The core challenge of multi-carrier GSM systems lies in achieving precise acquisition, efficient conversion, and stable transmission of multi-carrier RF signals—the system must simultaneously process multiple GSM carrier signals (typically 4 to 8), which are characterized by concentrated frequency bands, large amplitude variations, and susceptibility to interference. Clock jitter is one of the primary sources of interference in multi-carrier GSM signal acquisition. Even minor clock jitter can cause phase deviations in ADC sampling, leading to signal distortion and inter-carrier crosstalk, which degrades system demodulation performance and communication quality.
The GXSC ADC converts received analog signals into digital signals, providing an accurate data source for downstream processing, while the GXSC jitter eliminator supplies low-jitter, highly synchronized clock signals to the ADC and other digital components in the system, making it ideally suited for the signal acquisition requirements of multi-carrier GSM systems.

The GXSC ADC offers advantages such as wide input bandwidth, high sampling rates, excellent linearity, and a small package with low power consumption. The dual-channel ADC core employs a multi-stage pipelined architecture and integrates on-chip digital calibration algorithms. Each ADC features a wide-bandwidth input and supports a variety of user-selectable input ranges. An integrated reference voltage source simplifies design complexity. Both the analog input and clock signals are differential inputs, and several features are available to simplify automatic gain control (AGC) in communication receivers. A programmable threshold detector allows monitoring of incoming signal power using fast detection control bits in the ADC registers.

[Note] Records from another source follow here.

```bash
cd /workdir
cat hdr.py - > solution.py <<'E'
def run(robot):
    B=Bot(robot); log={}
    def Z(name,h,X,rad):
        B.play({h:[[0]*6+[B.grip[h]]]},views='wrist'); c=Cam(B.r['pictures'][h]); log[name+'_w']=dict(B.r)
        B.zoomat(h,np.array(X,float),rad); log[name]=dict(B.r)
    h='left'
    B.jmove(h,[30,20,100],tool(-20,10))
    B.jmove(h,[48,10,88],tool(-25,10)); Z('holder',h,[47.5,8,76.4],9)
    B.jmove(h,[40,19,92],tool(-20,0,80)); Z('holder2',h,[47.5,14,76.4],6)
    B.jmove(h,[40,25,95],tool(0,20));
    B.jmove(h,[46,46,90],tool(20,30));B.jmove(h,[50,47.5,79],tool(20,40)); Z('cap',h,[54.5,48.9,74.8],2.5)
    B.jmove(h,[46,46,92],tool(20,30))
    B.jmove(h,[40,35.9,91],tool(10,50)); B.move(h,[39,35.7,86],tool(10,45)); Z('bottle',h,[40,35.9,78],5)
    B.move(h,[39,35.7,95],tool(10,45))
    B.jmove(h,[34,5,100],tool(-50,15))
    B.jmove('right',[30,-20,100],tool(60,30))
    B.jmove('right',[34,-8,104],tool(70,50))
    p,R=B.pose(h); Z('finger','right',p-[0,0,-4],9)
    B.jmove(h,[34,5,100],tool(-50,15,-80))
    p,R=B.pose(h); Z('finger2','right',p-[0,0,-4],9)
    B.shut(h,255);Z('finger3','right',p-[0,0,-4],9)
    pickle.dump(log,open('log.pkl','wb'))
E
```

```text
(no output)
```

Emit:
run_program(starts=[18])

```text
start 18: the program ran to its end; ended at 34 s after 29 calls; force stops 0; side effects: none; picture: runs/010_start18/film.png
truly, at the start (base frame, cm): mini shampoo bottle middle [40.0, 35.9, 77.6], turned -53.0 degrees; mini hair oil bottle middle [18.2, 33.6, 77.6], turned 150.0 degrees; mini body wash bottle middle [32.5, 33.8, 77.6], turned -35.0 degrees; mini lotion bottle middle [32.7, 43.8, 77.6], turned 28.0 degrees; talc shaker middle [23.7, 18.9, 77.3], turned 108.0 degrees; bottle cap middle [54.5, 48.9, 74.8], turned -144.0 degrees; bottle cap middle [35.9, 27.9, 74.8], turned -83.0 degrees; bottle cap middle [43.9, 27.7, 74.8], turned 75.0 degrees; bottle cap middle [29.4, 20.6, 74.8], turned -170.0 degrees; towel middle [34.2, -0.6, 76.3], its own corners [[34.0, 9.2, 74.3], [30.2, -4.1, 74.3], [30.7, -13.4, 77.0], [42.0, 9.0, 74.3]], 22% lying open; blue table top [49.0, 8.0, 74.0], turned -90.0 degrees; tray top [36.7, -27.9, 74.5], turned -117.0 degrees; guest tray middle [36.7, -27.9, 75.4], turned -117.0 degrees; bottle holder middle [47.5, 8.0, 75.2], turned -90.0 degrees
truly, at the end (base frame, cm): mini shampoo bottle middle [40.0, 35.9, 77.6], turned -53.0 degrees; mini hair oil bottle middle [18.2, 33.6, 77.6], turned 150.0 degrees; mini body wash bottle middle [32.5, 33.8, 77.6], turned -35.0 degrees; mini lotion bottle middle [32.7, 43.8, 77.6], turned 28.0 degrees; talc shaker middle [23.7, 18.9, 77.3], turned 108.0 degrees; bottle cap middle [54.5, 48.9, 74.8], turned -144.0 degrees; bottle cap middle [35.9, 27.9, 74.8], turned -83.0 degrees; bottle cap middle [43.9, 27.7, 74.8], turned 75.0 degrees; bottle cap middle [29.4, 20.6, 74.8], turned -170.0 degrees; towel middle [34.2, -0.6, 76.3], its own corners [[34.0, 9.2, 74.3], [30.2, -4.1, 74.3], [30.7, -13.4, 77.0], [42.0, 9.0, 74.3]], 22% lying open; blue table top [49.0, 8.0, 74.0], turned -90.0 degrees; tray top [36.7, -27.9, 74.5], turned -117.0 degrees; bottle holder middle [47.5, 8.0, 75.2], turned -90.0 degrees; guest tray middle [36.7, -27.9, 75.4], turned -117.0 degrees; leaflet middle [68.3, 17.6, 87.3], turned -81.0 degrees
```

The clock jitter eliminator performs frequency conversion, selects a reference signal, and generates an ultra-low phase-noise clock to supply high-speed data converters for parallel or serial (JESD204B) interfaces. The chip provides 14 low-noise, configurable outputs that can be flexibly matched to many different device interfaces in RF transceiver systems, such as data converters, local oscillators, transmit/receive modules, FPGAs, and digital front-end (DFE) ASICs.
The chip can generate up to seven pairs of DCLK and SYSREF signals that comply with JESD204B interface requirements, featuring excellent crosstalk, frequency isolation, and spurious performance, and supporting both single-ended and differential output frequencies. The DCLK and SYSREF clock outputs can be configured to different output signal standards, such as CML, LVDS, LVPECL, and LVCMOS.